With fungw, every action is just a native function - the syntax varies from scripting language to scripting language (see the rosetta hello world example). The arguments of the function are the arguments of the action. The return value of the function is the return value of the action.

For the arguments, new actions should try to follow the conventions that can be found in already existing core actions for similar purpose.

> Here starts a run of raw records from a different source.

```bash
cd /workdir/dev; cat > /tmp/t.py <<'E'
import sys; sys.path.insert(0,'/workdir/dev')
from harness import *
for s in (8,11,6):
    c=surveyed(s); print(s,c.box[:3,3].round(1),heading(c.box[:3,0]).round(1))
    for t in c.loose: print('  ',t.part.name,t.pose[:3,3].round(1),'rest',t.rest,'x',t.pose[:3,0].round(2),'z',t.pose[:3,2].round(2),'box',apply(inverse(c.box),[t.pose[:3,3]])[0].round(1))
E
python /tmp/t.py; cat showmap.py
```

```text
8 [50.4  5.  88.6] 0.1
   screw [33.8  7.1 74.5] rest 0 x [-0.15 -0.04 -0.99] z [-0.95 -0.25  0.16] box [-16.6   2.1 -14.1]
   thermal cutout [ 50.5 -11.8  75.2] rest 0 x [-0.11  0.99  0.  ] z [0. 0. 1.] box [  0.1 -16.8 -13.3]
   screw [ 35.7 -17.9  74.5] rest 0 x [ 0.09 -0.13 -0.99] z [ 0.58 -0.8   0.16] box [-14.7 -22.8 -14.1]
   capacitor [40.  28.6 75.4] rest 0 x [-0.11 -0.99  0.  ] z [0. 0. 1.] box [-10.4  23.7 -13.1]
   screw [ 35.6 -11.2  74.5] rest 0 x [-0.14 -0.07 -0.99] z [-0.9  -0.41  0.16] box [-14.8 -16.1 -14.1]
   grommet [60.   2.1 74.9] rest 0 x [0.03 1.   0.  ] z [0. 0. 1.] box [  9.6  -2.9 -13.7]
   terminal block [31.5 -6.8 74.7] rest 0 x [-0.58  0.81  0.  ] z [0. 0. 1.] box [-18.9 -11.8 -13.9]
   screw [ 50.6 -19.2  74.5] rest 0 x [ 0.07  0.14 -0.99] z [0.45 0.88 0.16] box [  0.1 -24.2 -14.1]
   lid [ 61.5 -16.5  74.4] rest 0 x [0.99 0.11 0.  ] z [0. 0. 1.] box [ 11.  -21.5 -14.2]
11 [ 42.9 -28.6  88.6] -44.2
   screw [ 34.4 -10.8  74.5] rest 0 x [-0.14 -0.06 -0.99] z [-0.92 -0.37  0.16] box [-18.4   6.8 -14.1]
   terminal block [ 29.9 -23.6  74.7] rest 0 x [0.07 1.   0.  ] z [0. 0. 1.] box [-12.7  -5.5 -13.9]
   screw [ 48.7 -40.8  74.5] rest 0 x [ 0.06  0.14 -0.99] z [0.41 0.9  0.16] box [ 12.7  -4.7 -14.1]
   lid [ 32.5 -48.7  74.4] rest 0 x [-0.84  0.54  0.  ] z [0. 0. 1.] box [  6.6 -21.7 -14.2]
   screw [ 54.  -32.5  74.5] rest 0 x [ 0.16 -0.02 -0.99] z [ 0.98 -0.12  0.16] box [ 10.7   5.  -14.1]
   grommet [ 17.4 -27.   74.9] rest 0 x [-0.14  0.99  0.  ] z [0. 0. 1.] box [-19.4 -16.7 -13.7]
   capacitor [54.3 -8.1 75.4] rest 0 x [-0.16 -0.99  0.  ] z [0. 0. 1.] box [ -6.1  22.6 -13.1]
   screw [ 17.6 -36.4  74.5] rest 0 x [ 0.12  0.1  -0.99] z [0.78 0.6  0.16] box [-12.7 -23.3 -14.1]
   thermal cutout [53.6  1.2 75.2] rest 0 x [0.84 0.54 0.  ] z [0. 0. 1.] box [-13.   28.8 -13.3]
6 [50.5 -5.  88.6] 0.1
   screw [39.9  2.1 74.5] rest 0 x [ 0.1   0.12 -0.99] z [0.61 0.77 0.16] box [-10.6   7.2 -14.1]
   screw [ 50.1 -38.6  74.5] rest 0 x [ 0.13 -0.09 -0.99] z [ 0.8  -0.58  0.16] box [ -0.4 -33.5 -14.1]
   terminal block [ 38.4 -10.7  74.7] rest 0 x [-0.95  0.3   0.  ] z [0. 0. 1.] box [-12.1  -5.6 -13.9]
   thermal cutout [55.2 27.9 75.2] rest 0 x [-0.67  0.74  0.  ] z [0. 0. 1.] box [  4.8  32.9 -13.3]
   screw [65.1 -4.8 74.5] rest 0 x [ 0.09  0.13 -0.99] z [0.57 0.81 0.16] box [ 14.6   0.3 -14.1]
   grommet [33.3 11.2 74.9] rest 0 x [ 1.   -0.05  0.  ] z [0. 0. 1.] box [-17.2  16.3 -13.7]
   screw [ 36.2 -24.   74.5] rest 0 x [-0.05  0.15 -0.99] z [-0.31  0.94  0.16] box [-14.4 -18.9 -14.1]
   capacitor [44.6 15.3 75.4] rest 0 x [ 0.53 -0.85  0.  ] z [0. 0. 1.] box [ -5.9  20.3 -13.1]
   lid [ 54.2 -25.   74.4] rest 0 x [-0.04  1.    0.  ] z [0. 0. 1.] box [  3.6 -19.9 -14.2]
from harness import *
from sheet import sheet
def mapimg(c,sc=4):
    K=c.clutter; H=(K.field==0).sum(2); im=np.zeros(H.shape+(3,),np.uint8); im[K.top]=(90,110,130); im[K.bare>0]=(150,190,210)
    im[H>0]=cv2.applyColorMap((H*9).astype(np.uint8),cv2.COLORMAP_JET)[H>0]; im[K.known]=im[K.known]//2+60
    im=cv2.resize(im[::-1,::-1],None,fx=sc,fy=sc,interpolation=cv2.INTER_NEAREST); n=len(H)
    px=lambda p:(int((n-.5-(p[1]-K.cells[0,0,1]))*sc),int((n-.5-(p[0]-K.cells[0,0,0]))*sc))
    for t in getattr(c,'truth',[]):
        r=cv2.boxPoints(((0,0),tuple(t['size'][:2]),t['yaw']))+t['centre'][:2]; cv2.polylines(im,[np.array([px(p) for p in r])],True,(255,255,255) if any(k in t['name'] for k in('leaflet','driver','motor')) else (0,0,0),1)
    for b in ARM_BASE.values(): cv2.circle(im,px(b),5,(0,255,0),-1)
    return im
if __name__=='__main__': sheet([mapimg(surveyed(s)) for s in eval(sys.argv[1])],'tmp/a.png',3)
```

The return value depends on the purpose of the action. If the action is used to calculate something, typically not changing any global state (e.g. the board), it should return the value calculated, in whatever scalar native data type the scripting language supports. If the action is not called to get a value but to perform some changes, the return value should be an integer: 0 means success, anything else means error.

Calling actions

The script may call any action available at a given time, independently of whether the action is defined in pcb-rnd core, in plugins or in other scripts. In most scripting languages the action call looks like a simple function call: function arguments are the action's arguments, the return value of the function is the return value generated by the action. The calls are all single threaded, blocking calls. The script may use any scalar native data type for action arguments without conversion, fungw will take care of the conversions automatically.

Action names

All action names are registered in lowercase version. The script shall register lower case function names and action (function) calls should be spelled lowercase too.